Okay. Thank you very much.
Thank you, Steve. We appreciate it.
There are no further questions in the queue. I'd like to hand the call back to Mr. Jensen for closing remarks.
I want to thank everyone for taking a few minutes out of your day to let us tell our story and where we're going as a business and where we're at. We couldn't be more excited about the strength that we see in the carbon business, but also the electrification marketplace. The ability for our team to do something that is not done in the United States today is a big deal. To be able to isolate and purify Rare Earth and critical elements is substantial, and we don't take that lightly. We don't take lightly that investors have invested in our business; from the institutional side to the retail side. The management of this company are all investors in this business first; we have invested our own capital into the company, and we're in this for the equity value of the business. We're excited about where we're at, where we're going. We have an opportunity in front of us to capitalize on this current market environment because of our ramp-up of production at the operations and the technology and the team and effort that our team has put forward.

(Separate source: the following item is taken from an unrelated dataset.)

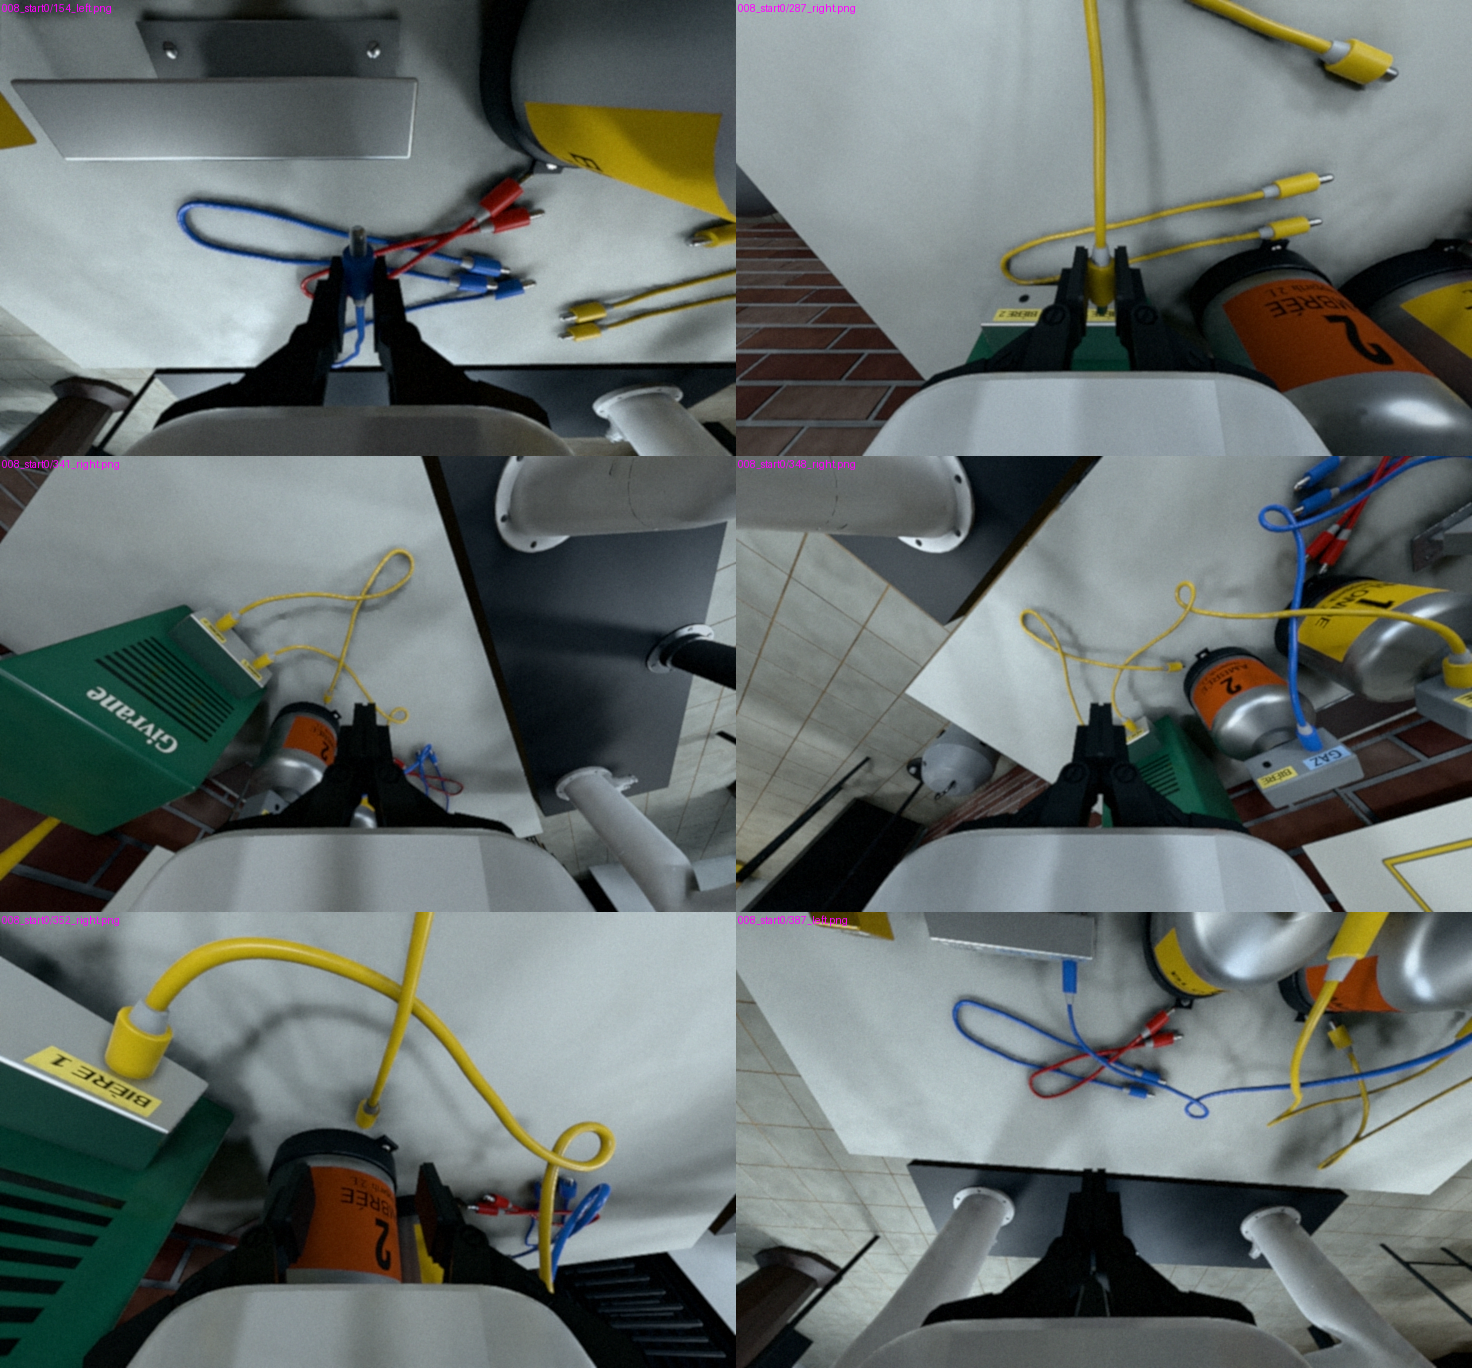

I want to thank our entire team across the board on the carbon side, the metal side, and through our Rare Earth division, including our partners at the universities at Purdue University, Texas Tech and Penn State University. We have very strong partners who are dedicated to succeeding and dedicated to demonstrating that our technology is world-class. Thank you all for joining, and I look forward to providing additional updates here in the coming months and quarters. Thank you so much.
Ladies and gentlemen, this does conclude today's teleconference. Thank you for your participation. You may disconnect your lines at this time, and have a wonderful day.